A Câmara dos Deputados aprovou neste mês o Projeto de Lei Complementar (PLP) nº 72/2024, que classifica os repasses de recursos para despesas dos hospitais universitários federais em financiamento e investimento como ações e serviços de saúde pública. Na prática, esses recursos passaram a integrar o cálculo do gasto mínimo constitucional com saúde. Aprovada pelo Senado no início de julho, a matéria segue agora para sanção presidencial.
O texto determina que os recursos para custeio e investimento em hospitais universitários federais — inclusive os destinados por emendas parlamentares — poderão ser repassados por meio da descentralização dos créditos orçamentários do Fundo Nacional de Saúde (FNS) para as próprias instituições ou para o ente público responsável pela administração dos hospitais. desses hospitais, a Empresa Brasileira de Serviços Hospitalares (Ebserh), vinculada ao Ministério da Educação.
A matéria exclui as despesas com pessoal do cálculo do gasto federal mínimo constitucional com saúde, que representa 15% da receita corrente líquida da União. Em entrevista com Agência Brasilo presidente da Ebserh, Arthur Chioro, avaliou que o projeto traz alívio orçamentário aos hospitais universitários federais e segurança jurídica para que o Ministério da Saúde possa destinar recursos discricionários e emendas parlamentares.
Chioro classificou a aprovação como uma espécie de marco para os hospitais universitários federais, pois permite avançar na resolução de um problema que já se arrasta há anos, com prejuízos, segundo ele, no atendimento à população. Para o presidente da Ebserh, o texto reforça a importância desses hospitais para o Sistema Único de Saúde (SUS), além do seu potencial no ensino e na pesquisa.
Confira abaixo os principais trechos da entrevista:
Agência Brasil: Alguma chance deste projeto não ser sancionado?
Artur Chioro: Nenhum. Até porque o projeto é de autoria do senador veneziano Vital do Rêgo [MDB-PB]mas foi construído por muitas mãos. Foi uma iniciativa do próprio governo – Ministério da Saúde, Ministério da Educação, Casa Civil, Ministério do Planejamento, nós, aqui, da Ebserh. Construímos juntos. Precisávamos encontrar uma solução para um problema que vinha desde 2016, quando o Tribunal de Contas da União [TCU] publicou decisão e houve o entendimento de que o Ministério da Saúde, ao transferir recursos para a Ebserh e hospitais universitários federais, por serem vinculados ao MEC, esses recursos não poderiam ser contabilizados no mínimo constitucional para a Saúde. Não, isso foi proibido. Só que não contou no mínimo e, por isso, num contexto de dificuldades orçamentais, praticamente inviabilizou o processo.
Agência Brasil: Qual o impacto da sanção para os hospitais universitários federais e para a Ebserh?
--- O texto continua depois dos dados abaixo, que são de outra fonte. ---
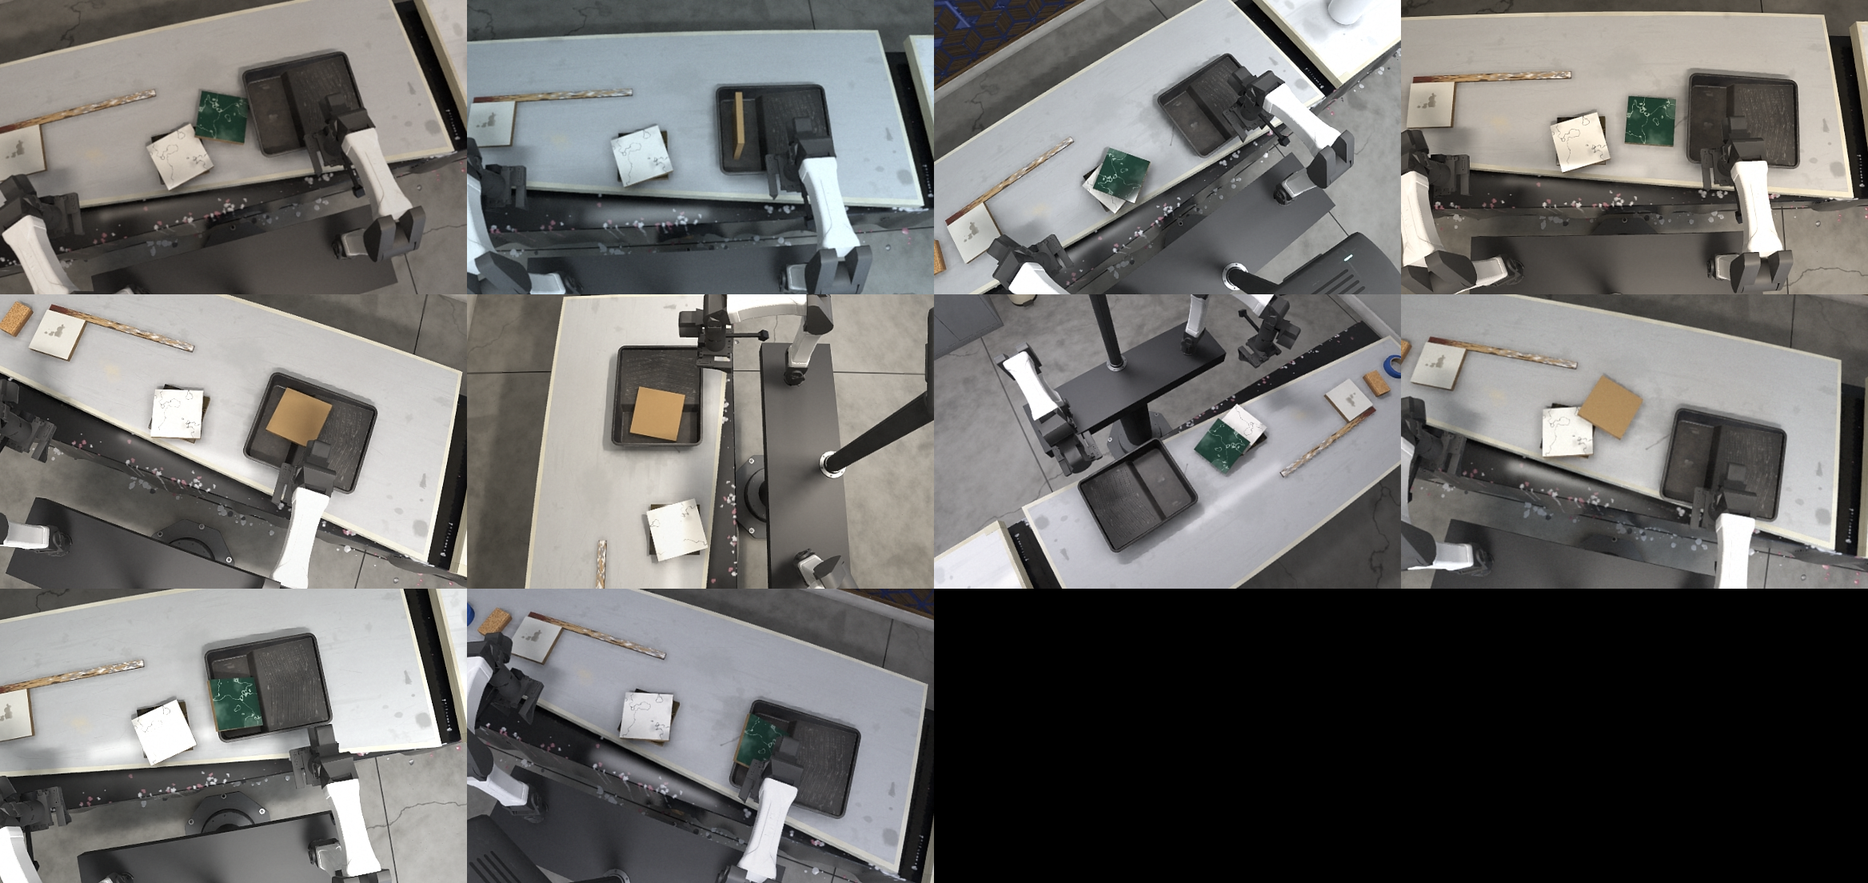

Chioro: Em 2020, quando os efeitos da alteração do teto já sufocavam os orçamentos dos ministérios, o então ministro [da Saúde]Henrique Mandetta, cortou todas as verbas que o Ministério da Saúde fazia para fortalecer os hospitais universitários federais. Os hospitais universitários federais já enfrentavam dificuldades devido à decisão. A partir daí, não houve recurso do Ministério da Saúde. Isso fez com que os 45 hospitais hoje administrados pela Ebserh passassem a viver uma situação crítica. Ao deixarem de receber recursos dos programas do Ministério da Saúde e das emendas parlamentares de 50% que são obrigatórias na saúde, esses hospitais ficaram literalmente para trás. Criou-se uma situação muito injusta: senadores e deputados podiam usar os 50% do total de emendas que tinham para enviar para um hospital municipal ou estadual, para uma santa casa, mas não podiam para um hospital universitário federal. Por que? Porque ele é de outro ministério.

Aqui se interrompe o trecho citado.